Information on conflicts of interest between the Company and institutions providing services such as investment consultancy and rating, and measures taken by the Company to prevent such conflicts of interest:
No conflicts of interest have been raised during the activity year. While outsourcing services such as investment consultancy and rating, we comply with all legislative provisions, including CMB legislation, and take maximum care to avoid any situation that can lead to a conflict of interest by using specifically designed internal procedures and reporting mechanisms and carefully selecting the institutions.
Affiliation Report Results Section
According to the statements and evaluations made in the Affiliation Report for Group Companies as approved by the Coca-Cola İçecekA.Ş. Board of Directors;
There were no transactions undertaken by Coca-Cola İçecek A.Ş. through the controlling company as well as its affiliates under the influence of the controlling company with the intention of obtaining results that will only benefit the controlling company or an affiliated company and no measures were taken or avoided for the sole benefit of the controlling company or an affiliated company and for all transactions made with the controlling company and its affiliates in 2021, a suitable counter-performance was provided in each transaction in accordance with the conditions known to us in order to ensure competitive operation in the current market conditions at the time of such transaction and Coca-Cola İçecek A.Ş. did not take or avoid any measures in away that might harm the company in favor of the controlling company or its affiliates and it was concluded that no actions or measures exist which would require settlement in this context.
Other
The Company does not have its own shares acquired during the year. The Company has not gone through any private audits during the financial year however it has undergone a number of public audits to the extent required by the applicable regulations. There are no lawsuits filed against the Company as of December 31, 2021 which may affect Company’s financial position or activities.

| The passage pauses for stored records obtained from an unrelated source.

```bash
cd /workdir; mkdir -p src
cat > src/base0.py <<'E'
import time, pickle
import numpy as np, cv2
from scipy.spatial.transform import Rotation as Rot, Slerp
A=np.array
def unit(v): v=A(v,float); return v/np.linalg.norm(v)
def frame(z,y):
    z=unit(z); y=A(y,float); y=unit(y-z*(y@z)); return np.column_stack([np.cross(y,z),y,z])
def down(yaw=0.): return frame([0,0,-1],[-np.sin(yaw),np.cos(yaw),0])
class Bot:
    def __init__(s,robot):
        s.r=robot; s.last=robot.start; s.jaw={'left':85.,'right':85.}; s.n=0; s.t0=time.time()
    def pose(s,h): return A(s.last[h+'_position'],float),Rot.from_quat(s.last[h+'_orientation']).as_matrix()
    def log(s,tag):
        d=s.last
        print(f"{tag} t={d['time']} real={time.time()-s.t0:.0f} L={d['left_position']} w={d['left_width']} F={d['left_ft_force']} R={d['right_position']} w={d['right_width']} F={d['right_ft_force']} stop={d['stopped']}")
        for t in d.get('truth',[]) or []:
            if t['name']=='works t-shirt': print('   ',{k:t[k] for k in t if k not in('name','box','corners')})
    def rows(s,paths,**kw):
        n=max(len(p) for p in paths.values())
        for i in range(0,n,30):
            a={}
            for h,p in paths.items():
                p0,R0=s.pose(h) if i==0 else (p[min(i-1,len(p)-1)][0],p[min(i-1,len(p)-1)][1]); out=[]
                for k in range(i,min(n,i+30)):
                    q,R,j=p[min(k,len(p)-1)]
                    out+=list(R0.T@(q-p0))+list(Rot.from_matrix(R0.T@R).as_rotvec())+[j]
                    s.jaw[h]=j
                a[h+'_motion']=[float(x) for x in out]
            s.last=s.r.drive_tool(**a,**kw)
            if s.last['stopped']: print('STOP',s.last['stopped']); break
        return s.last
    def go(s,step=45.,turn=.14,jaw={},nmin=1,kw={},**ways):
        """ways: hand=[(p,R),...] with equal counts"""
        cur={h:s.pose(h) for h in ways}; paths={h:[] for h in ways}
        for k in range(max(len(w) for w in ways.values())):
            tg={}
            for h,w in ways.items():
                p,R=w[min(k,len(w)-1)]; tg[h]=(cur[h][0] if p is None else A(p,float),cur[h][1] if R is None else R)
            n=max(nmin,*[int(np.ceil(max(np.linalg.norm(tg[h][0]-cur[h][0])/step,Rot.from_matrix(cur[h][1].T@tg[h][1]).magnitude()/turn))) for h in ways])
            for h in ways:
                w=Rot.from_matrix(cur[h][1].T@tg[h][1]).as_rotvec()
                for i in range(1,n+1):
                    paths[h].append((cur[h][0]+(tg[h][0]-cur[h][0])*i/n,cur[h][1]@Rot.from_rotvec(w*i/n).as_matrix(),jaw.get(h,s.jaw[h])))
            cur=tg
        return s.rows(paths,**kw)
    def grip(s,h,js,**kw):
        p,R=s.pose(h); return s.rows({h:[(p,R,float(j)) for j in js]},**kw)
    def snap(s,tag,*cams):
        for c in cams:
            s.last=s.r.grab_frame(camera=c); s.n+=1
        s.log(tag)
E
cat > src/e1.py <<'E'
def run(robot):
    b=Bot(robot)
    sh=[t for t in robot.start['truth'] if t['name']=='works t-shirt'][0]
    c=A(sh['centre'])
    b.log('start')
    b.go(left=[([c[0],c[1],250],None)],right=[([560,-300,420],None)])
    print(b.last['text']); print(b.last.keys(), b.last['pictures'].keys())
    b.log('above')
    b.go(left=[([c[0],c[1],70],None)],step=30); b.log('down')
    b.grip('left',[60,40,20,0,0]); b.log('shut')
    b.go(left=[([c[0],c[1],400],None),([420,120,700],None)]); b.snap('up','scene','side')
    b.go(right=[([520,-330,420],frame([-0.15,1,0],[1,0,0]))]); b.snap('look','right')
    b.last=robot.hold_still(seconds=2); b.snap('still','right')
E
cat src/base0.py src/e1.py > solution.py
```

There are no significant administrative or judicial sanctions imposed on either the Company or the members of the Board of Directors arising from non-compliant conduct.No report has been requested that is prepared upon a request from one of the managing body members as stipulated in the fourth paragraph of Article 199 of the Turkish Commercial Code. Decisions taken at the general assembly have been fulfilled. No emergency general assembly meetings have been called during the financial year.

The Company’s financial position is strong and it is not likely that the capital would become unrequited or the Company would go into debt. No legislative changes have occurred in 2021 that could significantly affect Company activities.